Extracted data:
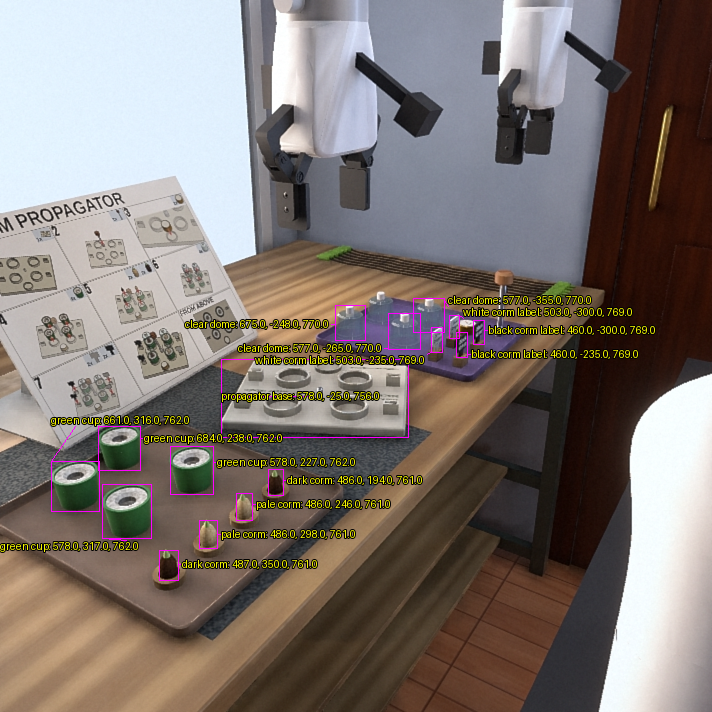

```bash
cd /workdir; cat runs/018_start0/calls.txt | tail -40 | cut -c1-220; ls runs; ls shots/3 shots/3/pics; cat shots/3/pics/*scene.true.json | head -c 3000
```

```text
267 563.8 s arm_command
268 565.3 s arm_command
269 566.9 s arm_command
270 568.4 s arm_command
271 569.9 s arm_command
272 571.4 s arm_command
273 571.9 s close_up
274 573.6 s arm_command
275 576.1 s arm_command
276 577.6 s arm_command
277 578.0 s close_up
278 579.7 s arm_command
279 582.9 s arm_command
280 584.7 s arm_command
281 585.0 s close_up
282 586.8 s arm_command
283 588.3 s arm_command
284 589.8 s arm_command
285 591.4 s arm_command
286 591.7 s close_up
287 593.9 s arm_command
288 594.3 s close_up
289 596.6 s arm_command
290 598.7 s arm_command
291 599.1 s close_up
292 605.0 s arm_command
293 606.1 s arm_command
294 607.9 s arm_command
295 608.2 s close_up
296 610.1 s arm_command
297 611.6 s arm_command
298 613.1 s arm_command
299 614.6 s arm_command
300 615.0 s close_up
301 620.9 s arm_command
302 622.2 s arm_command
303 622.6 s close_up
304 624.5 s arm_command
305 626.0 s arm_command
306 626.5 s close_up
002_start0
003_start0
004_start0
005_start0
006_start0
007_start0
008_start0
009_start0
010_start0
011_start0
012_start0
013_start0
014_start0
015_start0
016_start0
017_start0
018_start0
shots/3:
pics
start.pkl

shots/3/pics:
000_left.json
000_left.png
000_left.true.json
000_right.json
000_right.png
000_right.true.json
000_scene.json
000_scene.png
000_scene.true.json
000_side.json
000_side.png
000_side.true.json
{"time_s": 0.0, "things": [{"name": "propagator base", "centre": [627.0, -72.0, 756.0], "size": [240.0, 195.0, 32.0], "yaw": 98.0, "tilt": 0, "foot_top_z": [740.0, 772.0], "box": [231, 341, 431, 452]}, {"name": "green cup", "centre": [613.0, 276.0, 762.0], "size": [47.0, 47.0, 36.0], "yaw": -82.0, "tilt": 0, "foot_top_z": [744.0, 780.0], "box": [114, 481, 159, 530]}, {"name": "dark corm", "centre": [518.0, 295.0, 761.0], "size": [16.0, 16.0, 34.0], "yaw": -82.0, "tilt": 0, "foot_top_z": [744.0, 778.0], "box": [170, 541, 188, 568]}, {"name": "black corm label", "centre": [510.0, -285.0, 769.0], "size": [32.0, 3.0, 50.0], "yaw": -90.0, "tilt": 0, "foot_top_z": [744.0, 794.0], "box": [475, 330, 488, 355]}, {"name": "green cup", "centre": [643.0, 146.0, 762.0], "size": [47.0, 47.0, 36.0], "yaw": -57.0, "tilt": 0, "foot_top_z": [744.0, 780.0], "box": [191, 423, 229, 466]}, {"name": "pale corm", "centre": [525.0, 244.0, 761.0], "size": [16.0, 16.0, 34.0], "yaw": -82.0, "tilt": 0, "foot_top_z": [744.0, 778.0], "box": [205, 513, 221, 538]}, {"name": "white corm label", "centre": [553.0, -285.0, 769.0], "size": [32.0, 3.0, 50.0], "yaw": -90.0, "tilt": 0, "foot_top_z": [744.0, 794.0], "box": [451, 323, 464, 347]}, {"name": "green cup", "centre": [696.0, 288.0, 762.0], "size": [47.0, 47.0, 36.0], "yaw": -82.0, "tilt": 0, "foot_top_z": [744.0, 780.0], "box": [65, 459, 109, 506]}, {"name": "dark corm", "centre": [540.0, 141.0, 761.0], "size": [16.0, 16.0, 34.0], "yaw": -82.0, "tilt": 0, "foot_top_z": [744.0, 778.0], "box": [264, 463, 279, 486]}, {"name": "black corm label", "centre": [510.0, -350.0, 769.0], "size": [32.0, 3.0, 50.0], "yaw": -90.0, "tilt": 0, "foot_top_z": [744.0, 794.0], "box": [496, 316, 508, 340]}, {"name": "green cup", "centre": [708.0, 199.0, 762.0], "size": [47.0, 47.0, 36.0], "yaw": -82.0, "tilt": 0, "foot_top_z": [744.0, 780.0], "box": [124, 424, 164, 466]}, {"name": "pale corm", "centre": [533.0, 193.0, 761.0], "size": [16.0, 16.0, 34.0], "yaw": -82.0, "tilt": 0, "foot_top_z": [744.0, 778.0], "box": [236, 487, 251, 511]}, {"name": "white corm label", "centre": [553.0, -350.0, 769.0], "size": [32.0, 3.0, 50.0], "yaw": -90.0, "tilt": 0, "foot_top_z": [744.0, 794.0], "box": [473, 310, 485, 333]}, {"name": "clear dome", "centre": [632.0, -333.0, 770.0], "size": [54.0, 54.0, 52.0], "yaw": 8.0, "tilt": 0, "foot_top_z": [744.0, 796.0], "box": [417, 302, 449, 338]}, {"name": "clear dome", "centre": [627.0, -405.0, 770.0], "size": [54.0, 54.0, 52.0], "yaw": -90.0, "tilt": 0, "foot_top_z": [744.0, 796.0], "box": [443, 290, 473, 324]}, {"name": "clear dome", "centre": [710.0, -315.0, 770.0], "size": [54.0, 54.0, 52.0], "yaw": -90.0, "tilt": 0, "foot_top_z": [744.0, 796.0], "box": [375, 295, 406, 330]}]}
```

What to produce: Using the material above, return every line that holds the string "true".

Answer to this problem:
cd /workdir; cat runs/018_start0/calls.txt | tail -40 | cut -c1-220; ls runs; ls shots/3 shots/3/pics; cat shots/3/pics/*scene.true.json | head -c 3000
000_left.true.json
000_right.true.json
000_scene.true.json
000_side.true.json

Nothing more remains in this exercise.